Why Brands Are Moving Towards Waterproof

Modern consumers want to ensure their shoes survive an impromptu rainstorm and brands are following up by delivering multipurpose stylish footwear with waterproof properties.

“I think consumers are looking for versatility and not wanting to run around in a tall rain boot all day,” said Beth Goldstein, NPD Group executive director, industry analyst, accessories and footwear. “Brands like Sam Edelman and Vince Camuto and even Kate Spade, [all have] a style that looks like traditional fashion boots. Even though they’re all rubber you can’t tell until you get close. That’s where we see growth on the rain boot side.”

Goldstein reported that waterproof footwear outside of the rain boot category saw double-digit growth over the last two fall retail seasons. Goldstein added that the women’s category is primed for growth, adding, “It’s bigger and more fragmented—definitely more opportunity there.”

While the concept of waterproof footwear is not new, the execution is trendier as brands like Aquatalia, Sporto, Cat and Emu Australia elevate materials and designs.

Emu Australia introduced waterproof elements to its collection in 2012, when the brand started experimenting with waterproof breathable membranes. Alex Michelman, regional sales manager for Emu Australia, says if women, particularly in the Northeast, are going to drop $200 on a pair of fashion boots, they want that boot to works for all occasions. “One thing for sure is you’re not going to lose the sale if it’s waterproof,” said Michelman. “But if it’s not waterproof you could lose the sale.”

Keds is adding weatherized elements to its Fall ’17 collection through its new Scout boot. “We’ve experimented with weatherized features in the past but this is the first time we’ve built an entire collection around the idea,” said Keds President Gillian Meek. “The collection seamlessly integrates wet weather essentials such as water and stain repellents including Scotchgard, traction treads, all-season materials and warm linings. Interpretations of technical materials including nylon and coated twill add a touch of durability, but still feel modern.”

Meanwhile, Khombu, a division of the Eastman Group, has reached outside its core snow boot business to offer more waterproof fashion footwear. In doing so, the brand has reached new customers.

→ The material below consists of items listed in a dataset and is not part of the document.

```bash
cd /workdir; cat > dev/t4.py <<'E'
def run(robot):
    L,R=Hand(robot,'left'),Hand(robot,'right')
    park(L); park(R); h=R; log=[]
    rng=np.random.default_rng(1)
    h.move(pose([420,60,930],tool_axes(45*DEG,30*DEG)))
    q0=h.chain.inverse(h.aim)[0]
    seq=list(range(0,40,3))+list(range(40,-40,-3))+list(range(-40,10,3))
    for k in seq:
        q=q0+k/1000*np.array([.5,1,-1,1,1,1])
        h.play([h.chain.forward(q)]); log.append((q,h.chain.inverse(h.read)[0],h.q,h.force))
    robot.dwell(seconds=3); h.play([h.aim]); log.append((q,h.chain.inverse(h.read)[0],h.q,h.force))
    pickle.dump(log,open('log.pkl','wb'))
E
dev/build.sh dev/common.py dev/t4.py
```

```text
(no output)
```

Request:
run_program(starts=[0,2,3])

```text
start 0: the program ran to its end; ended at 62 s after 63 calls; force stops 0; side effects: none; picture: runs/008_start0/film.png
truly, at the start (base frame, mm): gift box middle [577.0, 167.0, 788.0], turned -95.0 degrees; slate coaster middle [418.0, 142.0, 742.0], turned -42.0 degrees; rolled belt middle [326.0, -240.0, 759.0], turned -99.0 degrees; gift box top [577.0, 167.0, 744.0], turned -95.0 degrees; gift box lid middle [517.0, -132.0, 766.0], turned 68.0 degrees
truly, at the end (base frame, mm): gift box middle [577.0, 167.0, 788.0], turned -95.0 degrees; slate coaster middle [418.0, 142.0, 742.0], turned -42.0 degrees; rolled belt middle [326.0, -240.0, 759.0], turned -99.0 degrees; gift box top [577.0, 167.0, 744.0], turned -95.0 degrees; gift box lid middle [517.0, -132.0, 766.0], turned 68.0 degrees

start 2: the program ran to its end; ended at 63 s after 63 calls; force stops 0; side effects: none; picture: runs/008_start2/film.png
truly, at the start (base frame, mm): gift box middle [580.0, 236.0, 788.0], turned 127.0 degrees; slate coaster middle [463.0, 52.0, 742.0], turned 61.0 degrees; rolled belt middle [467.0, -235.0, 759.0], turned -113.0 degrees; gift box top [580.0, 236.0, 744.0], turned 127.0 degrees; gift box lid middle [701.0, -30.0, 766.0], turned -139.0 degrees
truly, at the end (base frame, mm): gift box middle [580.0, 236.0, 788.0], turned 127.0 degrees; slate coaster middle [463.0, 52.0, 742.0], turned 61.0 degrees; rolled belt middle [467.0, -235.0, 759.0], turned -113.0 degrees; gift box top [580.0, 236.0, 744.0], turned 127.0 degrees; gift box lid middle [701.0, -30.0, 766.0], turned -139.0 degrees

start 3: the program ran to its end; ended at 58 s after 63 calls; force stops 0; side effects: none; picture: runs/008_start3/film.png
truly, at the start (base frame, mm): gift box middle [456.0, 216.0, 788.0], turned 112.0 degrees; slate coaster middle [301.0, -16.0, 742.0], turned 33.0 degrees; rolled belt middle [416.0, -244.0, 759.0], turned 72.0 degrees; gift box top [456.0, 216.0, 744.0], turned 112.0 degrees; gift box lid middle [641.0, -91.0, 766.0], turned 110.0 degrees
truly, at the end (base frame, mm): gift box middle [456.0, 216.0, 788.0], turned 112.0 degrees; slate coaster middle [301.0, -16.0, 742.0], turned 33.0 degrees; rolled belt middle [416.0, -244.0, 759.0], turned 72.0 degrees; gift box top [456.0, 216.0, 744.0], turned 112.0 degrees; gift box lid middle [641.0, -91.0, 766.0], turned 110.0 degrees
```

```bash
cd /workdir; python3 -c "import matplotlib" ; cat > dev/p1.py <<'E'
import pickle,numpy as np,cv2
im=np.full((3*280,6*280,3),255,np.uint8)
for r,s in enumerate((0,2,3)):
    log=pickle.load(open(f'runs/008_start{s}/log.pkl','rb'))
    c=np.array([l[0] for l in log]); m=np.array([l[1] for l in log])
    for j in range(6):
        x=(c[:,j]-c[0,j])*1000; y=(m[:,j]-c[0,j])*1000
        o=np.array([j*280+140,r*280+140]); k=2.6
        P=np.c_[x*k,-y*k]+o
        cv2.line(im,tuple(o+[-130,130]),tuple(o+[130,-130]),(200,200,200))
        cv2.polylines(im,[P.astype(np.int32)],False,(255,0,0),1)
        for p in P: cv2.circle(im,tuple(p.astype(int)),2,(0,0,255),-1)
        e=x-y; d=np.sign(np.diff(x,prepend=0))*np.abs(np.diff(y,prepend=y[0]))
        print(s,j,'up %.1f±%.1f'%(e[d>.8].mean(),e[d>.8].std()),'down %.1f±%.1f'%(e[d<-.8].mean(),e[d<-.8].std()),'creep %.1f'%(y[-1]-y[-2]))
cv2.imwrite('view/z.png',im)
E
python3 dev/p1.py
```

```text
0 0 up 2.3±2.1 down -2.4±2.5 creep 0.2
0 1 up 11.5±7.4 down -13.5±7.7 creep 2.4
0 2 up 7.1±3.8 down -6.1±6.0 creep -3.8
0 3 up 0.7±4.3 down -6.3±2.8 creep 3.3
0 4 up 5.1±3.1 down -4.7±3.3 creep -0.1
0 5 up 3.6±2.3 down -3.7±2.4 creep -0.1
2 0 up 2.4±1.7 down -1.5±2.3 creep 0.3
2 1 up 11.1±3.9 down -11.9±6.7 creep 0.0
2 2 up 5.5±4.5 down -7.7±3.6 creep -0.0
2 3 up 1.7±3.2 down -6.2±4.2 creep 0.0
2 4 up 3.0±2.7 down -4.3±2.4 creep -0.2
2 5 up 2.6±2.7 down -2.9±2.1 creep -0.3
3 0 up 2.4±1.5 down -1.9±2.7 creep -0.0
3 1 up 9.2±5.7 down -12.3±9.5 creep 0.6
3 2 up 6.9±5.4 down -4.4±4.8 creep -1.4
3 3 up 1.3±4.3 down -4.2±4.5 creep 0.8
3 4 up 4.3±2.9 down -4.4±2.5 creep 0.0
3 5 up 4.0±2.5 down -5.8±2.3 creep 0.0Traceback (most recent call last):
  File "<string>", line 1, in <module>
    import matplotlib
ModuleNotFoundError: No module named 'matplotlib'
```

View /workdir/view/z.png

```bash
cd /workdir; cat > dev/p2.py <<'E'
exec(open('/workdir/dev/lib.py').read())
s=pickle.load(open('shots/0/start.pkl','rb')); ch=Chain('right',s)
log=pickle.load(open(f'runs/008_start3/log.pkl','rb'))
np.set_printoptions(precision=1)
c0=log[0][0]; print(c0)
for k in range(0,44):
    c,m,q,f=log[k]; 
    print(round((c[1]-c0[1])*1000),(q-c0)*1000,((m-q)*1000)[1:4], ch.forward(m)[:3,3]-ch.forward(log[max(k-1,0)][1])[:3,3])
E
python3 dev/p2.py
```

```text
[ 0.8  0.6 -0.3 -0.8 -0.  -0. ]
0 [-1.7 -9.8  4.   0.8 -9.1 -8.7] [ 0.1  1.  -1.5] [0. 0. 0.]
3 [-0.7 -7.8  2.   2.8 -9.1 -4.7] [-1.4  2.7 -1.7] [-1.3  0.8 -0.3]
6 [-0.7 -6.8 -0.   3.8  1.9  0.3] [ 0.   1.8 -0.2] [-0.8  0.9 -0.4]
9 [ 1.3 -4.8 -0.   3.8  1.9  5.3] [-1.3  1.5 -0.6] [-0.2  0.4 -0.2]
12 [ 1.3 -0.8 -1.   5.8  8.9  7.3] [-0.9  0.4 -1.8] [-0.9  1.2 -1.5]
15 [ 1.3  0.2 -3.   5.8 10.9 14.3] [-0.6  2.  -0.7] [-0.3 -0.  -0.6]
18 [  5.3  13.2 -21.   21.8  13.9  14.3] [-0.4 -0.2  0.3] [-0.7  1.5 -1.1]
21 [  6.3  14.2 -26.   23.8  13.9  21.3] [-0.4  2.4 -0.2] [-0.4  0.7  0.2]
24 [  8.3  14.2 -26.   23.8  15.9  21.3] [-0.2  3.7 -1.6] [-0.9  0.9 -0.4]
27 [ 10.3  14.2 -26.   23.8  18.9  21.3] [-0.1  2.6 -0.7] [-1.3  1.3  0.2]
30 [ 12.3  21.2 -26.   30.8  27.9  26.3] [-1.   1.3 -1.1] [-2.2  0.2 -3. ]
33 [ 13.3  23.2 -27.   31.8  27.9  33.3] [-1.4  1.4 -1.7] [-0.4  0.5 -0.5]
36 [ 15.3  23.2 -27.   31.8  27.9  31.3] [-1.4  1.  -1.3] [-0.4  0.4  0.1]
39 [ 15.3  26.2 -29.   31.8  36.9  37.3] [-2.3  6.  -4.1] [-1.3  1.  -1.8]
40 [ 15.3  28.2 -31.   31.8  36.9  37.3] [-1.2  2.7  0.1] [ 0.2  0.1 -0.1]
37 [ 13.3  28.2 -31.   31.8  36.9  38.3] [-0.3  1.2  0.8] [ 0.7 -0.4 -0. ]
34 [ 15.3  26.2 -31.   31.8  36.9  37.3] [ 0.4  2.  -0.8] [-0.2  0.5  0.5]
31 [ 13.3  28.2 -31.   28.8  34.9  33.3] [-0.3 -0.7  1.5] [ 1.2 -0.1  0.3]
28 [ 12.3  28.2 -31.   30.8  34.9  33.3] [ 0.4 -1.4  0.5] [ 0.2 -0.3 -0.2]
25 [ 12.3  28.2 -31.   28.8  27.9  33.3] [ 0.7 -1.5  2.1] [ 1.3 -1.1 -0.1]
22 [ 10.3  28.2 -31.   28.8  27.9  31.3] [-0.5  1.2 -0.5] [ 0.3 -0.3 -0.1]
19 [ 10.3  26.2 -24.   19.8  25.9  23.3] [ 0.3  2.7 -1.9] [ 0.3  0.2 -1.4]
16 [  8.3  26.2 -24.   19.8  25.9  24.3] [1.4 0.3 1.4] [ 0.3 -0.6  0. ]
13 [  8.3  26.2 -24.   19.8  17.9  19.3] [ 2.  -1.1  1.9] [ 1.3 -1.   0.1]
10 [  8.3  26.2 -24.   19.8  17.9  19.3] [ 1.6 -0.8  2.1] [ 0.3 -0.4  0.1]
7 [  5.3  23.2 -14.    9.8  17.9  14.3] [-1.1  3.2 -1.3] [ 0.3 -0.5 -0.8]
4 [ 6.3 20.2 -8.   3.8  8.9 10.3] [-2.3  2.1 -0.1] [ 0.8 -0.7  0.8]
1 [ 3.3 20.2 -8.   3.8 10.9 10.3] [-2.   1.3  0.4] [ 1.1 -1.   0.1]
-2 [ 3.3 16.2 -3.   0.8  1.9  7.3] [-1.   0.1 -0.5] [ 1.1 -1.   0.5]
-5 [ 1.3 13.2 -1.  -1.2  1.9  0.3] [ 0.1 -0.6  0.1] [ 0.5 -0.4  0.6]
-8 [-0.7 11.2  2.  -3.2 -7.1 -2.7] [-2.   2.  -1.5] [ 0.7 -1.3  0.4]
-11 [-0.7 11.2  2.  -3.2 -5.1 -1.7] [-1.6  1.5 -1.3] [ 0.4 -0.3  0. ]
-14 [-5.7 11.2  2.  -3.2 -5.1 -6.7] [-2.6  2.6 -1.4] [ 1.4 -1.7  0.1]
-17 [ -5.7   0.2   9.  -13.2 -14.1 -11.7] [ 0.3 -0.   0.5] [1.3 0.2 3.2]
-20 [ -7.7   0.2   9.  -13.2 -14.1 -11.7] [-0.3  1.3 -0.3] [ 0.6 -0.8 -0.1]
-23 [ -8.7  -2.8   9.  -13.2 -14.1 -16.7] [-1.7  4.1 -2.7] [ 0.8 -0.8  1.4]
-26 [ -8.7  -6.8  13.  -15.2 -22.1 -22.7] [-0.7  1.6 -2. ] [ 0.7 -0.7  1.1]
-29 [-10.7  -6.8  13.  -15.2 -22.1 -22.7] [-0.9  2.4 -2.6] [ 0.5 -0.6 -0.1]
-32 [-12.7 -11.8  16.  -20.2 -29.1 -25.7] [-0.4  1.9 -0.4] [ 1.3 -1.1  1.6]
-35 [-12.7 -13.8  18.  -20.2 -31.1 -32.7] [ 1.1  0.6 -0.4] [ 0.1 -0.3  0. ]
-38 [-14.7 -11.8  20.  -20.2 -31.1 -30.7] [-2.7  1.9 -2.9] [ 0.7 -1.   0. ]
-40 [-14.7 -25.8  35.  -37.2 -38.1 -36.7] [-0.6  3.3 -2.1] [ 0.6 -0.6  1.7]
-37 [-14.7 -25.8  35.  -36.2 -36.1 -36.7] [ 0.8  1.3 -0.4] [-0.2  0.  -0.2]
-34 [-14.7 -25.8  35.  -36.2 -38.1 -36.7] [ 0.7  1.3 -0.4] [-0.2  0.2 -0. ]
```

“Our aim is to expand our customer base—answering their desire for [Khombu], multi-functional, multi-seasonal fashion footwear,” said Brandy McCarty, divisional VP of global brand strategy at Eastman Group. “I would call it more of an evolution for the brand—interpreting fashion and climate trends, listening to customers, retail partner feedback and market considerations.”

Goldstein said there’s greater opportunity for brands to add waterproof features to season-less styles. “We talk about certain ankle boots and silhouettes being much more season-less and year-round. They’re still year-round and much more valuable if they’re waterproof,” said Goldstein. “I also think there’s the opportunity for traditional rain boot brands to start moving into the leather market.”

Waterproof footwear is an easy solution for unpredictable weather patterns, but the product doesn’t always sell itself. Retailers often find the concept hard to convey to consumers without infinite hang tags explaining the technology.

“I think if brands can market the fact that there are these multiple features that can get them more use out of the shoes or boots, customers are going to respond to that,” said Goldstein.